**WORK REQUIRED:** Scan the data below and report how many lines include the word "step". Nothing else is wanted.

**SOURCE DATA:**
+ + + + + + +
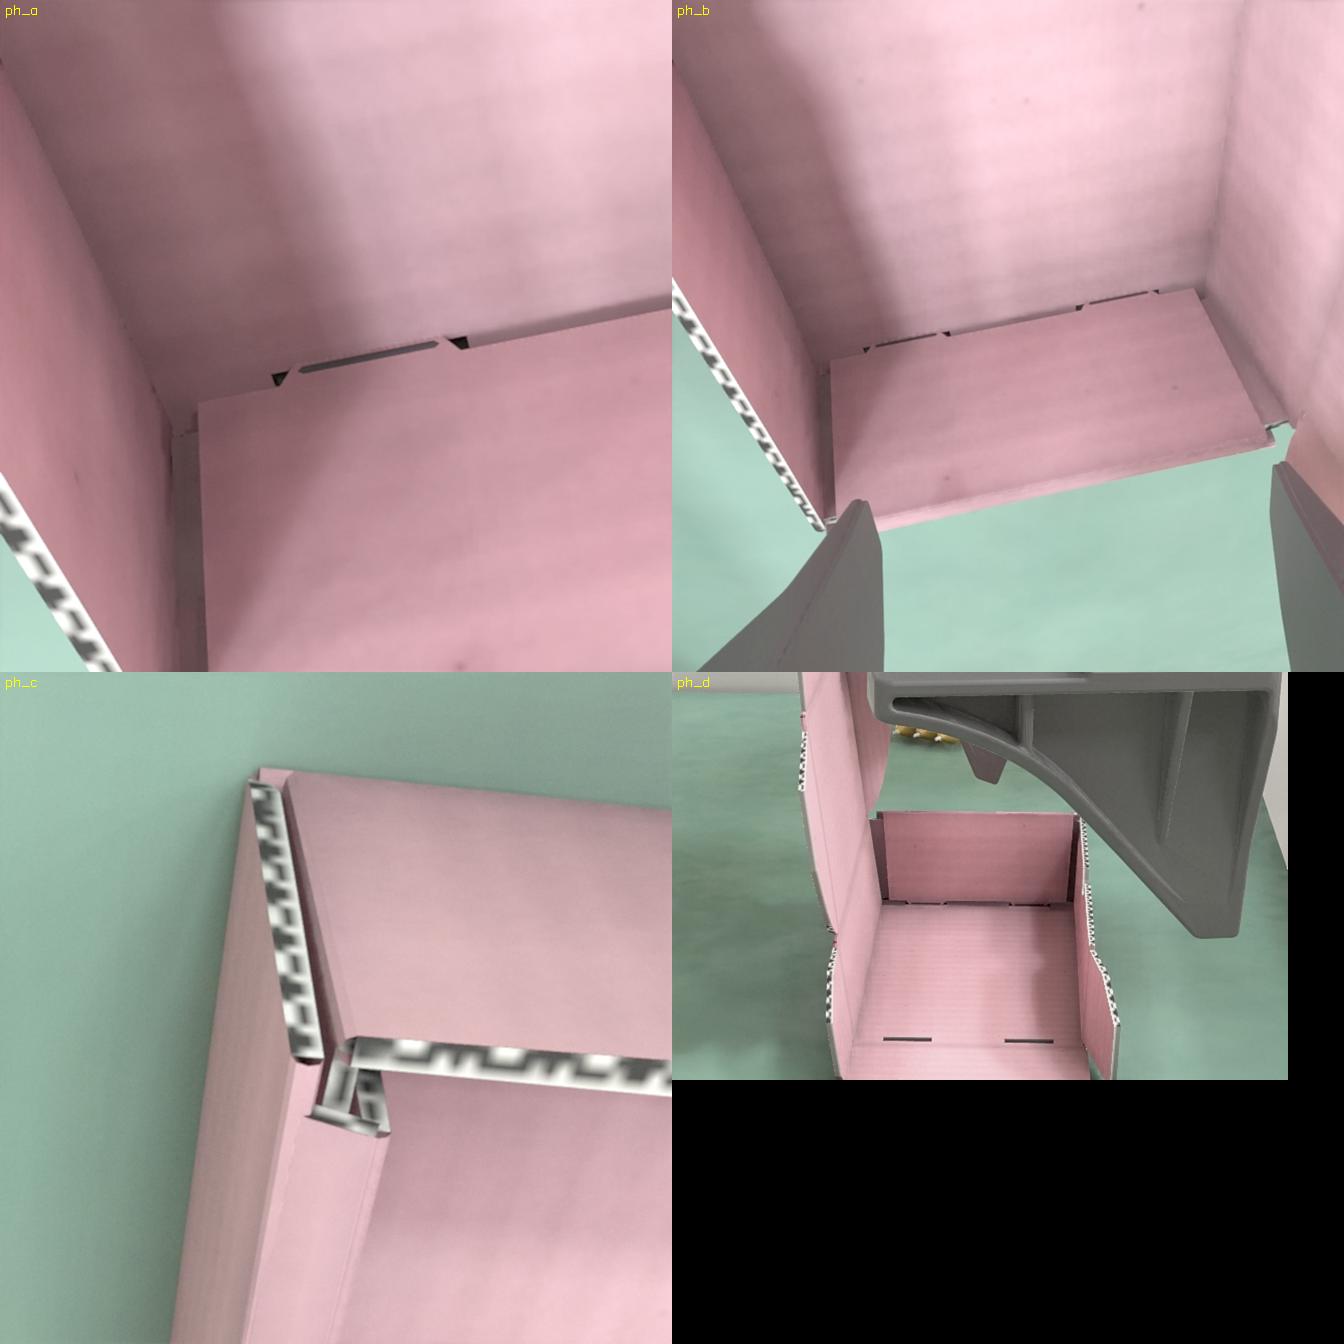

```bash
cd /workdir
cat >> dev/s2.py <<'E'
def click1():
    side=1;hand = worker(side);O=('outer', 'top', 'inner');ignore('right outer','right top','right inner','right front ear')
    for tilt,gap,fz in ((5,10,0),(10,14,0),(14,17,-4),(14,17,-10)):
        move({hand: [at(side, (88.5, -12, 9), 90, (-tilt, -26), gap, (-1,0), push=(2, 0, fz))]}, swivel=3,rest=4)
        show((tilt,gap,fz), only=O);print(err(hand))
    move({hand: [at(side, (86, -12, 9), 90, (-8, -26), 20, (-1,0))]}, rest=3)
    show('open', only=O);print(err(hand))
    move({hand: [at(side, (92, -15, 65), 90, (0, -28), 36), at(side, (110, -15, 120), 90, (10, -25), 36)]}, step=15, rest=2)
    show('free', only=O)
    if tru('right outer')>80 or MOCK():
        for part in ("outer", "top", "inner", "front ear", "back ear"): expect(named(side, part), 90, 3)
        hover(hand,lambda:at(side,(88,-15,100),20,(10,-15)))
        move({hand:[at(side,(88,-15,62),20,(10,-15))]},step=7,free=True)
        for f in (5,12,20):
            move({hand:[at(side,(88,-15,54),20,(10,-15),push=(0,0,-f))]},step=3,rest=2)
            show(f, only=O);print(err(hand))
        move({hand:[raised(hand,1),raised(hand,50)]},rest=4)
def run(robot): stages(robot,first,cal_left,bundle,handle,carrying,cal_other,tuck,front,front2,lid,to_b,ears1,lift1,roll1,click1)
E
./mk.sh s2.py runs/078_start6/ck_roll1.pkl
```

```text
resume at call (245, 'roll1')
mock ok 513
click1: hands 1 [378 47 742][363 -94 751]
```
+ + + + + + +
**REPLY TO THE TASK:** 3